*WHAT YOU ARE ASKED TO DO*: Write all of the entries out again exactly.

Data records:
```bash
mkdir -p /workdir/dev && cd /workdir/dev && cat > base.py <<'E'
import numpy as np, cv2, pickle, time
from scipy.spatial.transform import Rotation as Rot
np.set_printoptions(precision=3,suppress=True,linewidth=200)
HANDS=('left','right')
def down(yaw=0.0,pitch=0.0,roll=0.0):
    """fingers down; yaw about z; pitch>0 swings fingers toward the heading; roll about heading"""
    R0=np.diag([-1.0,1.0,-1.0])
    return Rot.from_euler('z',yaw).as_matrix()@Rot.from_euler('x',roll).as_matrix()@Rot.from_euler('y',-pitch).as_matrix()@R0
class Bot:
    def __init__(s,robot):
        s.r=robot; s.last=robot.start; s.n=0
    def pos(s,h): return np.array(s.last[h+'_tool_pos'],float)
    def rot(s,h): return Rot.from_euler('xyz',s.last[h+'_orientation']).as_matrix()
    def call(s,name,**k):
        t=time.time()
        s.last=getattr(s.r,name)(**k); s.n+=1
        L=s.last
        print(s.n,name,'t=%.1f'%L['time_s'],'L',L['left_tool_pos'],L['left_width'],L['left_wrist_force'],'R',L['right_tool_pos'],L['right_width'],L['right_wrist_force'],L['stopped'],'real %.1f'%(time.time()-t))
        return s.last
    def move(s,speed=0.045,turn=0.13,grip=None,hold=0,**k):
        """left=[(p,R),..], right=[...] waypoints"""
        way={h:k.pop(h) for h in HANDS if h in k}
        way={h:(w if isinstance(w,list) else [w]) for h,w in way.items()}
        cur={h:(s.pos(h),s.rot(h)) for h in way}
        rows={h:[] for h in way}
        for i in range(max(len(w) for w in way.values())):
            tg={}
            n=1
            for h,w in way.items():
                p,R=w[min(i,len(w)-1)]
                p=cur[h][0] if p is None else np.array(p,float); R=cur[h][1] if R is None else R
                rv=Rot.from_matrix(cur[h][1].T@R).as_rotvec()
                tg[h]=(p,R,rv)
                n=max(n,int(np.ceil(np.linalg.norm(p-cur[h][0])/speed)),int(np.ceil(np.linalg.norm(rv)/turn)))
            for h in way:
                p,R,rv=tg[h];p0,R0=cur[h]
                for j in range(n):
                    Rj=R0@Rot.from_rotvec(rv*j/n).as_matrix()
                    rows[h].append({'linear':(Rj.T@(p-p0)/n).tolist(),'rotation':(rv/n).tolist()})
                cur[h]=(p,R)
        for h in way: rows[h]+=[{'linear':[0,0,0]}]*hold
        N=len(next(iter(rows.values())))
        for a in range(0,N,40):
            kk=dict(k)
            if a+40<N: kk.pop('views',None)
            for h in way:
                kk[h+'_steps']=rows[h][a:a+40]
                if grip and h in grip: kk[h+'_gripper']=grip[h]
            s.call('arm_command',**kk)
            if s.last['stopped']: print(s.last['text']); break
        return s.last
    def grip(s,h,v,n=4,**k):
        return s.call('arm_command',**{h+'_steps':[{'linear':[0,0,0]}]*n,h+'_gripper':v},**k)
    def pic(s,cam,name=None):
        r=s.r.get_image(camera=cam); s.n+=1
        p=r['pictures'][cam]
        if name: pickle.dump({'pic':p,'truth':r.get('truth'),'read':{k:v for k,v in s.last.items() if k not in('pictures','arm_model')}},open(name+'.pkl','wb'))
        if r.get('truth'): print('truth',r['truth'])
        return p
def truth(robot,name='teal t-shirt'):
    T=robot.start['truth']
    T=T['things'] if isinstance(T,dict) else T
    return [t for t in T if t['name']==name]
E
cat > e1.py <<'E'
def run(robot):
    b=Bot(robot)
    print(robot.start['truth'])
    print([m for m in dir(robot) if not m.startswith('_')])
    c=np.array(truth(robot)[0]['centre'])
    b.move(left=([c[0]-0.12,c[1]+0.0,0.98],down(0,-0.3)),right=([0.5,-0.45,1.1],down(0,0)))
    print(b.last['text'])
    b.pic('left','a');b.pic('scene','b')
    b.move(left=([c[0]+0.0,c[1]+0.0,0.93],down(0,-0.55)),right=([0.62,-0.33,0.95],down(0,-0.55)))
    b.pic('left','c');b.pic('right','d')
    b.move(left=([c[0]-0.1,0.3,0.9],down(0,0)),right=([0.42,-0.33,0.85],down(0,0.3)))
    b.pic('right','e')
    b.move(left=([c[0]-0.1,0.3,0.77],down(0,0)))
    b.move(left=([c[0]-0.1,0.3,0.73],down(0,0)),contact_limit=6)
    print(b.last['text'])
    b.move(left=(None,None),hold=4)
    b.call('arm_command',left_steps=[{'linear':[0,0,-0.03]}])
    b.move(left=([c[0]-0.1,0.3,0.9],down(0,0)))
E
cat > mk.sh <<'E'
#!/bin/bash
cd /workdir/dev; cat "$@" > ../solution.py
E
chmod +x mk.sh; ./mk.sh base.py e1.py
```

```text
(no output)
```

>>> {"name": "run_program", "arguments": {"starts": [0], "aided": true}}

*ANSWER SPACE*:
```bash
mkdir -p /workdir/dev && cd /workdir/dev && cat > base.py <<'E'
import numpy as np, cv2, pickle, time
from scipy.spatial.transform import Rotation as Rot
np.set_printoptions(precision=3,suppress=True,linewidth=200)
HANDS=('left','right')
def down(yaw=0.0,pitch=0.0,roll=0.0):
    """fingers down; yaw about z; pitch>0 swings fingers toward the heading; roll about heading"""
    R0=np.diag([-1.0,1.0,-1.0])
    return Rot.from_euler('z',yaw).as_matrix()@Rot.from_euler('x',roll).as_matrix()@Rot.from_euler('y',-pitch).as_matrix()@R0
class Bot:
    def __init__(s,robot):
        s.r=robot; s.last=robot.start; s.n=0
    def pos(s,h): return np.array(s.last[h+'_tool_pos'],float)
    def rot(s,h): return Rot.from_euler('xyz',s.last[h+'_orientation']).as_matrix()
    def call(s,name,**k):
        t=time.time()
        s.last=getattr(s.r,name)(**k); s.n+=1
        L=s.last
        print(s.n,name,'t=%.1f'%L['time_s'],'L',L['left_tool_pos'],L['left_width'],L['left_wrist_force'],'R',L['right_tool_pos'],L['right_width'],L['right_wrist_force'],L['stopped'],'real %.1f'%(time.time()-t))
        return s.last
    def move(s,speed=0.045,turn=0.13,grip=None,hold=0,**k):
        """left=[(p,R),..], right=[...] waypoints"""
        way={h:k.pop(h) for h in HANDS if h in k}
        way={h:(w if isinstance(w,list) else [w]) for h,w in way.items()}
        cur={h:(s.pos(h),s.rot(h)) for h in way}
        rows={h:[] for h in way}
        for i in range(max(len(w) for w in way.values())):
            tg={}
            n=1
            for h,w in way.items():
                p,R=w[min(i,len(w)-1)]
                p=cur[h][0] if p is None else np.array(p,float); R=cur[h][1] if R is None else R
                rv=Rot.from_matrix(cur[h][1].T@R).as_rotvec()
                tg[h]=(p,R,rv)
                n=max(n,int(np.ceil(np.linalg.norm(p-cur[h][0])/speed)),int(np.ceil(np.linalg.norm(rv)/turn)))
            for h in way:
                p,R,rv=tg[h];p0,R0=cur[h]
                for j in range(n):
                    Rj=R0@Rot.from_rotvec(rv*j/n).as_matrix()
                    rows[h].append({'linear':(Rj.T@(p-p0)/n).tolist(),'rotation':(rv/n).tolist()})
                cur[h]=(p,R)
        for h in way: rows[h]+=[{'linear':[0,0,0]}]*hold
        N=len(next(iter(rows.values())))
        for a in range(0,N,40):
            kk=dict(k)
            if a+40<N: kk.pop('views',None)
            for h in way:
                kk[h+'_steps']=rows[h][a:a+40]
                if grip and h in grip: kk[h+'_gripper']=grip[h]
            s.call('arm_command',**kk)
            if s.last['stopped']: print(s.last['text']); break
        return s.last
    def grip(s,h,v,n=4,**k):
        return s.call('arm_command',**{h+'_steps':[{'linear':[0,0,0]}]*n,h+'_gripper':v},**k)
    def pic(s,cam,name=None):
        r=s.r.get_image(camera=cam); s.n+=1
        p=r['pictures'][cam]
        if name: pickle.dump({'pic':p,'truth':r.get('truth'),'read':{k:v for k,v in s.last.items() if k not in('pictures','arm_model')}},open(name+'.pkl','wb'))
        if r.get('truth'): print('truth',r['truth'])
        return p
def truth(robot,name='teal t-shirt'):
    T=robot.start['truth']
    T=T['things'] if isinstance(T,dict) else T
    return [t for t in T if t['name']==name]
E
cat > e1.py <<'E'
def run(robot):
    b=Bot(robot)
    print(robot.start['truth'])
    print([m for m in dir(robot) if not m.startswith('_')])
    c=np.array(truth(robot)[0]['centre'])
    b.move(left=([c[0]-0.12,c[1]+0.0,0.98],down(0,-0.3)),right=([0.5,-0.45,1.1],down(0,0)))
    print(b.last['text'])
    b.pic('left','a');b.pic('scene','b')
    b.move(left=([c[0]+0.0,c[1]+0.0,0.93],down(0,-0.55)),right=([0.62,-0.33,0.95],down(0,-0.55)))
    b.pic('left','c');b.pic('right','d')
    b.move(left=([c[0]-0.1,0.3,0.9],down(0,0)),right=([0.42,-0.33,0.85],down(0,0.3)))
    b.pic('right','e')
    b.move(left=([c[0]-0.1,0.3,0.77],down(0,0)))
    b.move(left=([c[0]-0.1,0.3,0.73],down(0,0)),contact_limit=6)
    print(b.last['text'])
    b.move(left=(None,None),hold=4)
    b.call('arm_command',left_steps=[{'linear':[0,0,-0.03]}])
    b.move(left=([c[0]-0.1,0.3,0.9],down(0,0)))
E
cat > mk.sh <<'E'
#!/bin/bash
cd /workdir/dev; cat "$@" > ../solution.py
E
chmod +x mk.sh; ./mk.sh base.py e1.py
```

```text
(no output)
```

>>> {"name": "run_program", "arguments": {"starts": [0], "aided": true}}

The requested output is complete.